StreetRace🚗💨 defines a set of tools that the AI model can use to interact with the file system (listing directories, reading/writing files, and executing CLI commands) and search for text within files. The core logic uses a common LLMAPI interface implemented by provider-specific classes (Anthropic, Gemini, OpenAI, Ollama) to handle interactions with different AI models. This architecture makes it easy to switch between providers while maintaining consistent functionality.

Key Components:

  • ai_interface.py: Defines the abstract base LLMAPI class that all provider implementations must follow.
  • claude_provider.py: Implements the LLMAPI interface for Anthropic's Anthropic models.
  • gemini_provider.py: Implements the LLMAPI interface for Google's Gemini models.
  • openai_provider.py: Implements the LLMAPI interface for OpenAI models.
  • ollama_provider.py: Implements the LLMAPI interface for locally hosted models via Ollama.
  • ai_provider_factory.py: Factory functions to create and use the appropriate provider.
  • main.py: Provides a command-line interface for interacting with the AI providers.
  • tools/fs_tool.py: Implements file system tools (list directory, read file, write file, execute CLI command).
  • tools/search.py: Implements a tool for searching text within files.
  • completer.py: Implements path (@) and command (/) autocompletion for the interactive prompt.

Workflow:

  1. The user provides a prompt through the command-line interface in main.py.
  2. The appropriate AI provider is selected based on command line arguments or available API keys.
  3. The prompt is passed to the provider's generate_with_tool method.
  4. The provider sends the prompt and conversation history to the AI model.
  5. The AI model processes the input and may call one of the defined tools.
  6. If a tool is called, the provider executes the corresponding function in tools/fs_tool.py or tools/search.py.
  7. The result of the tool execution is sent back to the AI model.
  8. The AI model generates a response, which is displayed to the user.
  9. The conversation history is updated, and the process repeats.

Tools

These are functions the AI model can request to execute:

  • fs_tool.list_directory: Lists files and directories in a given path.
  • fs_tool.read_file: Reads the content of a file.
  • fs_tool.write_file: Writes content to a file.
  • fs_tool.execute_cli_command: Executes a CLI command with full interactive capabilities.
  • search.search_files: Searches for text in files matching a glob pattern.

Usage

Run the application using python src/streetrace/main.py (or python -m streetrace.main if installed).

Command Line Arguments

StreetRace🚗💨 supports the following command line arguments:

python src/streetrace/main.py [--provider {anthropic|gemini|ollama|openai}] [--model MODEL_NAME] [--prompt PROMPT] [--path PATH]

Options:

  • --provider - Choose AI provider (anthropic, gemini, ollama, or openai)
  • --model - Specific model name to use (e.g., anthropic-3-opus-20240229, gemini-1.5-flash, llama3:8b, or gpt-4o)
  • --prompt - Prompt to send to the AI model (skips interactive mode if provided)
  • --path - Specify which path to use as the working directory for all file operations
  • --debug - Enable debug logging.

If no provider is specified, StreetRace🚗💨 will automatically select an AI model based on the available API keys in the following order:

  1. Anthropic (if ANTHROPIC_API_KEY is set)
  2. Gemini (if GEMINI_API_KEY is set)
  3. OpenAI (if OPENAI_API_KEY is set)
  4. Ollama (if OLLAMA_API_URL is set or Ollama is installed locally)

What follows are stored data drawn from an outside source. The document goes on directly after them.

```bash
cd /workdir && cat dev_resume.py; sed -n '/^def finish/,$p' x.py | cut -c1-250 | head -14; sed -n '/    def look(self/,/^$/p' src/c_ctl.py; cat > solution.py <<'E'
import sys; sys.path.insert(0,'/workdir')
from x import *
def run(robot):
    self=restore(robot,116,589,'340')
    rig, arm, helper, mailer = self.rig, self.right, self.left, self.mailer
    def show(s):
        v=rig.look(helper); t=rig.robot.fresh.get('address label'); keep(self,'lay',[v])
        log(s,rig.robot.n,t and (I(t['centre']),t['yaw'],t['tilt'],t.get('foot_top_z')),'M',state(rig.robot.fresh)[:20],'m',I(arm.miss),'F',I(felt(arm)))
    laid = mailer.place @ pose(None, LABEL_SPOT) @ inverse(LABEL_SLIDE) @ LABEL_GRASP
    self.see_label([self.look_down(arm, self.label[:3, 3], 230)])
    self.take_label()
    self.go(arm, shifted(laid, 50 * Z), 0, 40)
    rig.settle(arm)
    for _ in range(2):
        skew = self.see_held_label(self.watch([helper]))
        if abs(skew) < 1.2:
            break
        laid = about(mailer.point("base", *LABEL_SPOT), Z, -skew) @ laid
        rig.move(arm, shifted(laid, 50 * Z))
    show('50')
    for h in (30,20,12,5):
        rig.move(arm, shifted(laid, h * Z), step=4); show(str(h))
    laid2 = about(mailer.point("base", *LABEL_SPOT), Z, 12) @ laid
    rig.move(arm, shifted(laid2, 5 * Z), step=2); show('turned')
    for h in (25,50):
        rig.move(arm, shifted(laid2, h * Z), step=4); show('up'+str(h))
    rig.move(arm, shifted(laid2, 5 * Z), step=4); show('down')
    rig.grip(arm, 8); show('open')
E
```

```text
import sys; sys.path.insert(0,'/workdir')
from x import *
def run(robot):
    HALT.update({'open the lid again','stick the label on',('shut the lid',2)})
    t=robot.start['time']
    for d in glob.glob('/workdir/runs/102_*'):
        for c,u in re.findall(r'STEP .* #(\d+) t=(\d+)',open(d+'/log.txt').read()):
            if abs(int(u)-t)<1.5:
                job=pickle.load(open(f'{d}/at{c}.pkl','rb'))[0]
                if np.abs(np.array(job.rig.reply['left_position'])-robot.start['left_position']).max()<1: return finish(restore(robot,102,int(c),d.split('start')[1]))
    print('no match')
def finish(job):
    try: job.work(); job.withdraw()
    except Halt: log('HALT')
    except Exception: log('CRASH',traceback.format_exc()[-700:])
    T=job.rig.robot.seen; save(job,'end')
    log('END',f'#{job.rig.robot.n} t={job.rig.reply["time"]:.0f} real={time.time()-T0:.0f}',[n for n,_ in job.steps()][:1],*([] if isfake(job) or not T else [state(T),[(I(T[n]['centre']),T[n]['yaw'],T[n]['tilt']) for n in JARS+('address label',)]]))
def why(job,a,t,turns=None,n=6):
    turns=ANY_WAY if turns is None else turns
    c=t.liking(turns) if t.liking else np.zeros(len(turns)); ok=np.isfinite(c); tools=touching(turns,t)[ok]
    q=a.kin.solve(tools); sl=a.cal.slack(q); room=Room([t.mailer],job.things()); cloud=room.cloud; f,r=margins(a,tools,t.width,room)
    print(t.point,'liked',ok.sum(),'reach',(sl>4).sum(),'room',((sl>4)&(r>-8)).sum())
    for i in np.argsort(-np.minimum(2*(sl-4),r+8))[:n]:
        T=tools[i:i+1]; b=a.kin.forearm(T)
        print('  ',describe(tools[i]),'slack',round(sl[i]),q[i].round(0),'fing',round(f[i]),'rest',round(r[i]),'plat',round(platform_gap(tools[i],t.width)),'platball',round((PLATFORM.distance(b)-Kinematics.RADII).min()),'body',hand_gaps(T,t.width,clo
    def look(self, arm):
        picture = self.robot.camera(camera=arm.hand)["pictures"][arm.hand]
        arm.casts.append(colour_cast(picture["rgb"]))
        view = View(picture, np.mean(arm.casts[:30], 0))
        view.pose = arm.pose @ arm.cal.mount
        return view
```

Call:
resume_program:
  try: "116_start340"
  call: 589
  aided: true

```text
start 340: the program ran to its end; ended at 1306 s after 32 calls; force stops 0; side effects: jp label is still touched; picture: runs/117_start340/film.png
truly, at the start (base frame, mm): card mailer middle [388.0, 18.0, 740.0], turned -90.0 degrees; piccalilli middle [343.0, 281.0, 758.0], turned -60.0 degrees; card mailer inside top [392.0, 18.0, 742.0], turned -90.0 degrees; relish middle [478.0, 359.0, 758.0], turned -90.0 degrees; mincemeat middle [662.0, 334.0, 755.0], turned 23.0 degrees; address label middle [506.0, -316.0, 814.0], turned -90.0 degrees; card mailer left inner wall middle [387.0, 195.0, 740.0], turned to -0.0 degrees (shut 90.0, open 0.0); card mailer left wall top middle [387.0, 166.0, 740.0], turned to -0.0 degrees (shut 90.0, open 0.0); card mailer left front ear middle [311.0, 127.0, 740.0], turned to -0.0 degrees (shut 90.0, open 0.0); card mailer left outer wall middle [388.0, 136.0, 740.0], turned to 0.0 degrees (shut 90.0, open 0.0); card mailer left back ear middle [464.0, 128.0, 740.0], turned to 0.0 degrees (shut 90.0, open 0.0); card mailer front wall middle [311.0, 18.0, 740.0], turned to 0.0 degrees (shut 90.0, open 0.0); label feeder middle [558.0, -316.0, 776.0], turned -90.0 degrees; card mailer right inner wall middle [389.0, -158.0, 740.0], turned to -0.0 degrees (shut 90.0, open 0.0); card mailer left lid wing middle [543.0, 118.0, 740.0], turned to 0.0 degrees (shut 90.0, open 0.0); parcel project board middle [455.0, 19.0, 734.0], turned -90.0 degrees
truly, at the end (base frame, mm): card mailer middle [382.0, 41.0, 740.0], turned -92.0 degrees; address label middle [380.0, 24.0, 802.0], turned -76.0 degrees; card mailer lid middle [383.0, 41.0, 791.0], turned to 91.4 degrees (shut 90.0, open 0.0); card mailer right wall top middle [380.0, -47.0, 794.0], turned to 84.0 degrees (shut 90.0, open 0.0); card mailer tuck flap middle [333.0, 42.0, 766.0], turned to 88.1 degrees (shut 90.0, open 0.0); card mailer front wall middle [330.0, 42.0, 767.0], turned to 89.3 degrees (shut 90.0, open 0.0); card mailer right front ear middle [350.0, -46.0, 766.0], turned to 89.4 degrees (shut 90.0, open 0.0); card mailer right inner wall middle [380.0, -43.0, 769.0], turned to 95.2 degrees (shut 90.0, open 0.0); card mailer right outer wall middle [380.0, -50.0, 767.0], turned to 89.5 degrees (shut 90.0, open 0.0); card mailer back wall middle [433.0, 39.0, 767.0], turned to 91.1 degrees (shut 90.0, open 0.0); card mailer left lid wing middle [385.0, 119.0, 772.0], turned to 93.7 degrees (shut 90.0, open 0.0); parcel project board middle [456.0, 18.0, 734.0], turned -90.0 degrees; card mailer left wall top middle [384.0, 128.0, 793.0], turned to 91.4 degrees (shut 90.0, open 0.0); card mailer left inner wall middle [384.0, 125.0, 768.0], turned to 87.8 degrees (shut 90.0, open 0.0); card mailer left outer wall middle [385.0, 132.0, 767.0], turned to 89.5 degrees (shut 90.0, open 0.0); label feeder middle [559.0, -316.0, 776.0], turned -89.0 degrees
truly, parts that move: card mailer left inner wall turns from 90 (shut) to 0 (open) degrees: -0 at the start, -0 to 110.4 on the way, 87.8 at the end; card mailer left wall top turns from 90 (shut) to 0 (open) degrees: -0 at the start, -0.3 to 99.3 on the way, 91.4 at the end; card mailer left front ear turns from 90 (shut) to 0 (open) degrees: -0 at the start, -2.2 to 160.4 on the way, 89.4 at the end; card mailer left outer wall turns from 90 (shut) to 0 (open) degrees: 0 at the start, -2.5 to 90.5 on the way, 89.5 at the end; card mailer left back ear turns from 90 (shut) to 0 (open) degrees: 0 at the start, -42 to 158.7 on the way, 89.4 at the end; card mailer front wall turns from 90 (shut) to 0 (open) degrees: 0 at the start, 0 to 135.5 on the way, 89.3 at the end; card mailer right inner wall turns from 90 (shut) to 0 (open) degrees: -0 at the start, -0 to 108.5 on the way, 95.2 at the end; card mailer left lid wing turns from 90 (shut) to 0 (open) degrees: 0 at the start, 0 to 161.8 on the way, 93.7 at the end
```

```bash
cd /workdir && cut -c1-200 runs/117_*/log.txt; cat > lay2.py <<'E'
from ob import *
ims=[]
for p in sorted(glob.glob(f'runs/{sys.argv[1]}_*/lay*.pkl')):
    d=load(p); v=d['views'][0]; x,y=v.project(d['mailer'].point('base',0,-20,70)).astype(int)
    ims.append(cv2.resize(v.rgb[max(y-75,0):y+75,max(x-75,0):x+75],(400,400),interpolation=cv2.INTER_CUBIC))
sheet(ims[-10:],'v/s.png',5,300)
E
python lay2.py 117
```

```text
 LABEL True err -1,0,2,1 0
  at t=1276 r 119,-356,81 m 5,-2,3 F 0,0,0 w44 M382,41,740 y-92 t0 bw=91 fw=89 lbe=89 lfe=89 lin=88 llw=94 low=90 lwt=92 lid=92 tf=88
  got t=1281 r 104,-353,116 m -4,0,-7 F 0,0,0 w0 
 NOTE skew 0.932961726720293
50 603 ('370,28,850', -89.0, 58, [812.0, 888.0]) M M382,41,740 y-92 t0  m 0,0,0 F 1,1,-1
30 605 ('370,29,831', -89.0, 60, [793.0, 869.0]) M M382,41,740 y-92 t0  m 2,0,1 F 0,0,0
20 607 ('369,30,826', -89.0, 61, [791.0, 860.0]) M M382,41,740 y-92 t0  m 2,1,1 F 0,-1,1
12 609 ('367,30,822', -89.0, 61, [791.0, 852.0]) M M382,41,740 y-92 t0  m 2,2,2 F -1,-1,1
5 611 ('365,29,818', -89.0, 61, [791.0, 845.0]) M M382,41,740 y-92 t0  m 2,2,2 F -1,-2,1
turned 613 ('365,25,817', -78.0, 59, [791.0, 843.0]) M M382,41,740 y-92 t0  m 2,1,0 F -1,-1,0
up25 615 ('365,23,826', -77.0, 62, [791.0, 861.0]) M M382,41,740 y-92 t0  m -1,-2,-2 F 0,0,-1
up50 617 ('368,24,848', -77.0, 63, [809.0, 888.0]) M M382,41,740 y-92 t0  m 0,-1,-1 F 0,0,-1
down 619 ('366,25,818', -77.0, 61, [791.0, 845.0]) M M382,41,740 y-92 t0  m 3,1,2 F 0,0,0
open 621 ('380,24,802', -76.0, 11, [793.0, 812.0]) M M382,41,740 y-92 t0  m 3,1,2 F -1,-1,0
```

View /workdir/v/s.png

Working with Files in Another Directory

The --path argument allows you to specify a different working directory for all file operations:

python src/streetrace/main.py --path /path/to/your/project

This path will be used as the working directory (work_dir) for all tools that interact with the file system, including:

  • list_directory
  • read_file
  • write_file
  • search_files

This feature makes it easier to work with files in another location without changing your current directory.

Interactive Mode

When run without --prompt, StreetRace🚗💨 enters interactive mode.

Autocompletion

  • Type @ followed by characters to autocomplete file or directory paths relative to the working directory.
  • Type / at the beginning of the line to autocomplete available internal commands.

Internal Commands

These commands can be typed directly into the prompt (with autocompletion support):

  • /exit: Exit the interactive session.
  • /quit: Quit the interactive session.
  • /history: Display the conversation history.
  • /compact: Summarize conversation history to reduce token count.
  • (Future commands like /help, /config could be added here)

For detailed information about the /compact command, see docs/commands/compact.md.

Non-interactive Mode

You can use the --prompt argument to run StreetRace🚗💨 in non-interactive mode:

python src/streetrace/main.py --prompt "List all Python files in the current directory"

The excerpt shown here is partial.